Skin and Soft Tissue Infections Flashcards
1
Q
Erysipelas
A
- Caused by group A streptococci or streptococcus pyogenes
- 70-80 of cases affect the lower extremeties, 20% affect the face
- Predisposing factors:
- Lympoedema
- Venous stasis
- Obesity
- Diabetes
- EtOH
- Streptococcal bacteraemia occurs in approximately 5% of cases
- Clincal features of site
- Painful
- Bright red
- Oedematour
- Peau d’orange
- Rarely cultured from surface of skin
2
Q
Scarlet Fever
A
- Most commonly dure to S.pyogenes, rarely similar with S.aureus
- Scarlatiniform rash:
- Fine, red, rough textured
- Blanching
- Begins on chest, armpits and behind ears
- ==> Desquamation after 2-5 days
- Symptoms due to exotoxin production
3
Q
Staphylococcal Scalded Skin Syndrome
A
- Commonly seen in infancy/early childhood
- Production of a circulating epidermolytic toxin ==> intradermal cleavage at the granular layer and desquamation
- Onset over a few hours to days , recovery within 5-7 days
- Worse sites tend to be face, neck, axilla and groin
- Scald-like appearance ==> large flaccid bulla
- Perioral crusting typical
- Intraepidermal blistering
- Very painful
- Caused by phage group II, benzylpenicillin-resistant (coagulase positive) staphylococci
- Tx - abx and analgesia
4
Q
Toxic Shock Syndrome
A
- Toxic shock syndrome is an uncommon but severe acute illness with fever, widespread red rash accompanied by involvement of other body organs.
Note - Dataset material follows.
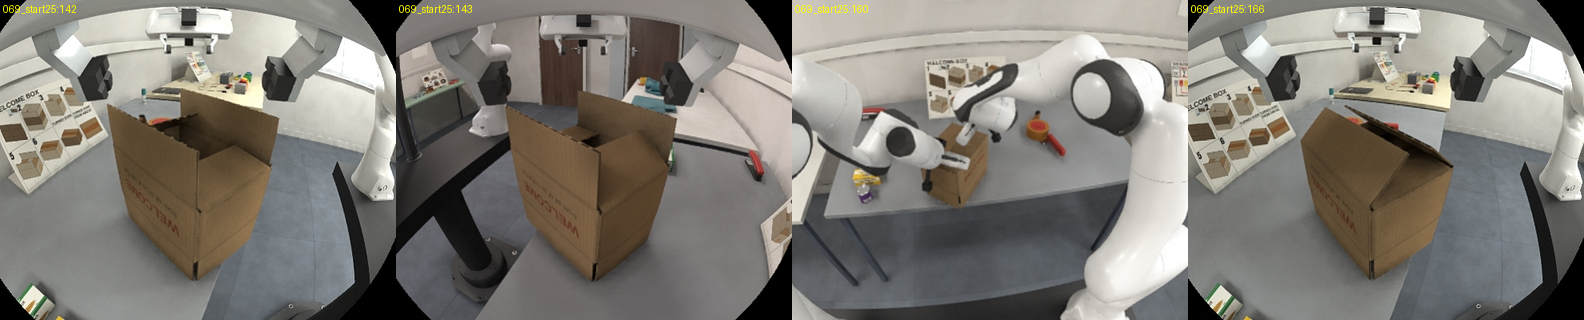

- Caused by the release of exotoxins from toxigenic strains of the bacteria Staphylococcus aureus and Streptococcus pyogenes
- Most commonly S.aureus ==> producing toxic shock syndrome toxin-1 (TSST-1)
- Alternatively staphylococcal enterotoxin B or C
- ==> Massive amounts of cytokines (cell-mediator chemicals):
- Fever
- Rash
- Low blood pressure
- Tissue injury
- Shock
- ==> Massive amounts of cytokines (cell-mediator chemicals):
- Tx - IV abx and supportive
5
Q
Cellulitis
A
- An acute spreading infection of the skin extending deeper than erysipelas and involves the subcutaneous tissues. Blood cultures positive in 2-4%.
- Most often caused by S. aureus and Group A Streptococci but other beta haemolytic Streptococci eg. Groups C and G are implicated.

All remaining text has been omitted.